Henri Guisan begrüsst mich erst einmal auf Französisch, spricht dann erfreulicherweise aber auch Deutsch. Der General muss natürlich Fragen nach dem Zweiten Weltkrieg beantworten. Die Limmatstellung verteidigt er und ist auch heute noch der Meinung, dass sie Angriffe Nazi-Deutschlands hätte abwehren können. Auch vom Reduit ist er immer noch überzeugt. Fragt man ihn nach der Flüchtlingsfrage und dem Bundesrat, gibt er sich diplomatisch. Ebenso zurückhaltend äussert er sich zu Hitlers Fähigkeiten. Und er verrät: Er hätte durchaus auch politische Ambitionen gehabt.
Mit Dürrenmatt, den ich heutzutage gerne lese, habe ich – wie sicherlich viele – noch eine Rechnung offen, von damals aus dem Deutschunterricht. Der Autor empfiehlt altersweise, «Die Physiker» noch einmal zu lesen. Recht hat er. Die Frage, was man aus seinem Klassiker heute lernen kann, wo sich die Welt wieder in atomarer Bedrohung befindet, beantwortet er erstaunlich platt. Und dann leistet sich die künstliche Intelligenz einen amüsanten Schnitzer: Dürrenmatt liefert die Zusammenfassung für sein bislang unbekanntes Spätwerk «Die Biologen» – das es natürlich nicht gibt und der Fantasie der KI entspringt.
Selbst nach einem kurzen Gespräch zeigt sich: Die Chatmaschine, die Historical Figures befeuert, hat ihre Grenzen. Historische Fakten werden hinzugedichtet oder nicht so genau genommen. Nicht von ungefähr wird beim Öffnen der App darauf hingewiesen, dass die KI nicht mit Garantie genau ist. Und dass man gar nicht wissen könne, was die Persönlichkeiten auf die gestellten Fragen antworten würden. Jede Konversation beginnt dann auch mit dem Statement, dass man aufgestellte Behauptungen doch bitte verifizieren möge.

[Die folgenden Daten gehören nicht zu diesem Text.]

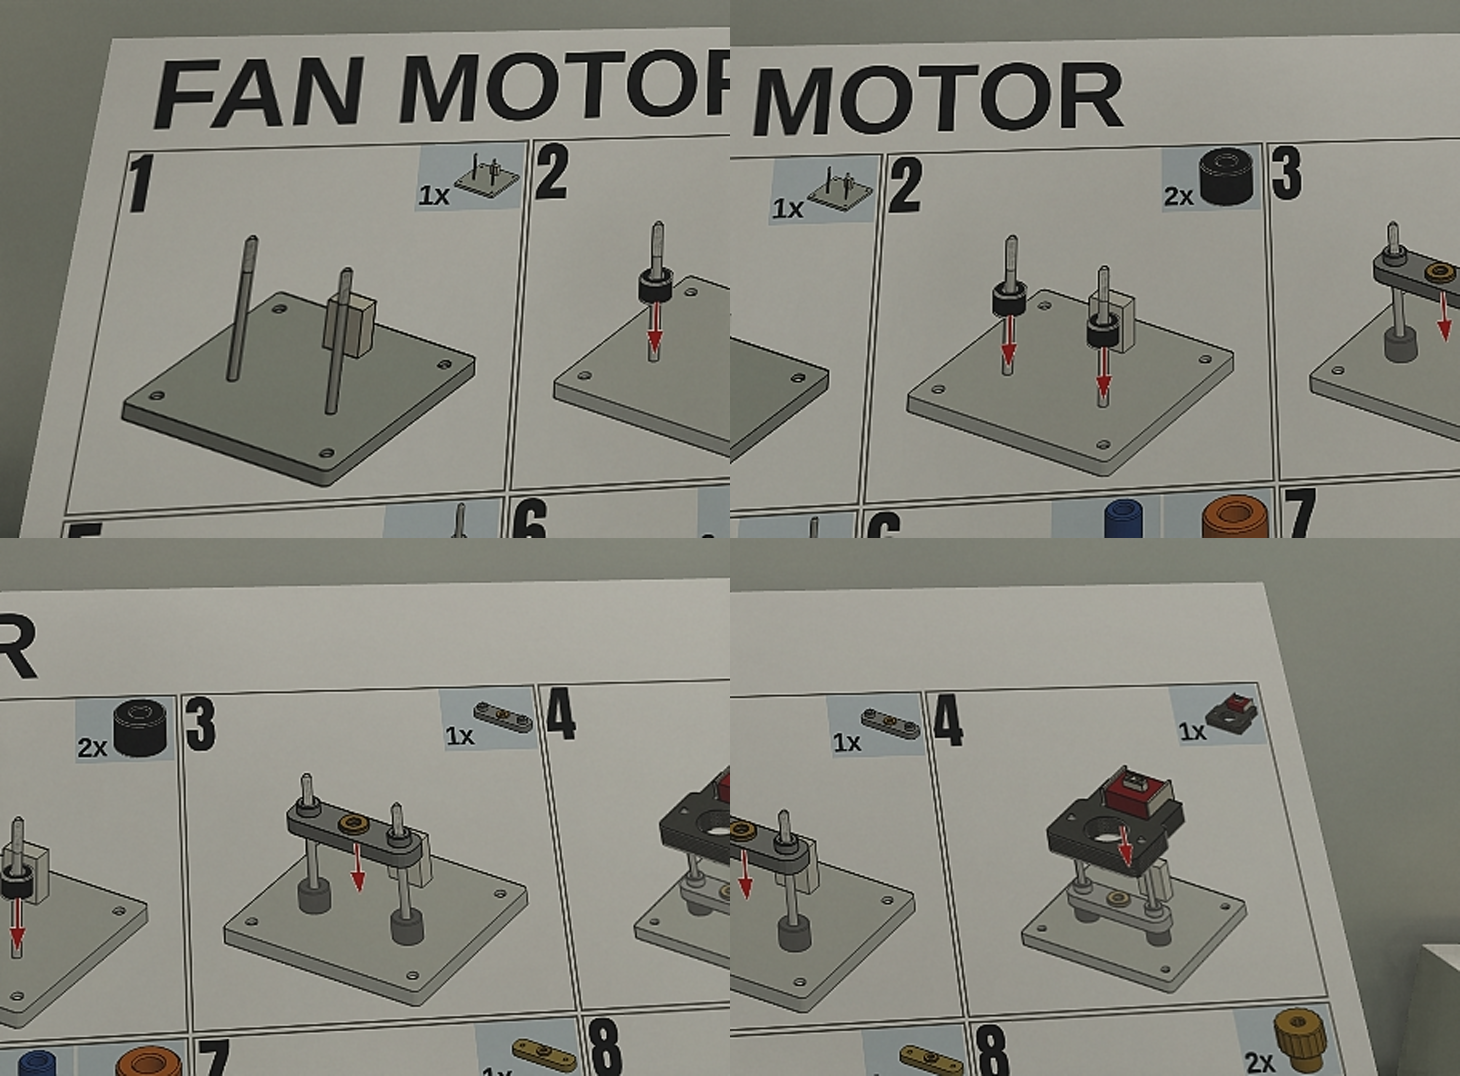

Etwas Weiteres fällt auf: Die Antworten wirken meist etwas leblos, fast spröde. Eine angeregte Unterhaltung sieht anders aus. Schnell merkt man, dass die vermeintlichen Stimmen aus dem Jenseits nur das wiedergeben, was man ihnen gefüttert hat. Das lässt leider auch den Reiz der App nach anfänglicher Begeisterung schnell verblassen.
Historical Figures gibt es gratis im App-Store, derzeit nur für iOS. In-App-Käufe möglich.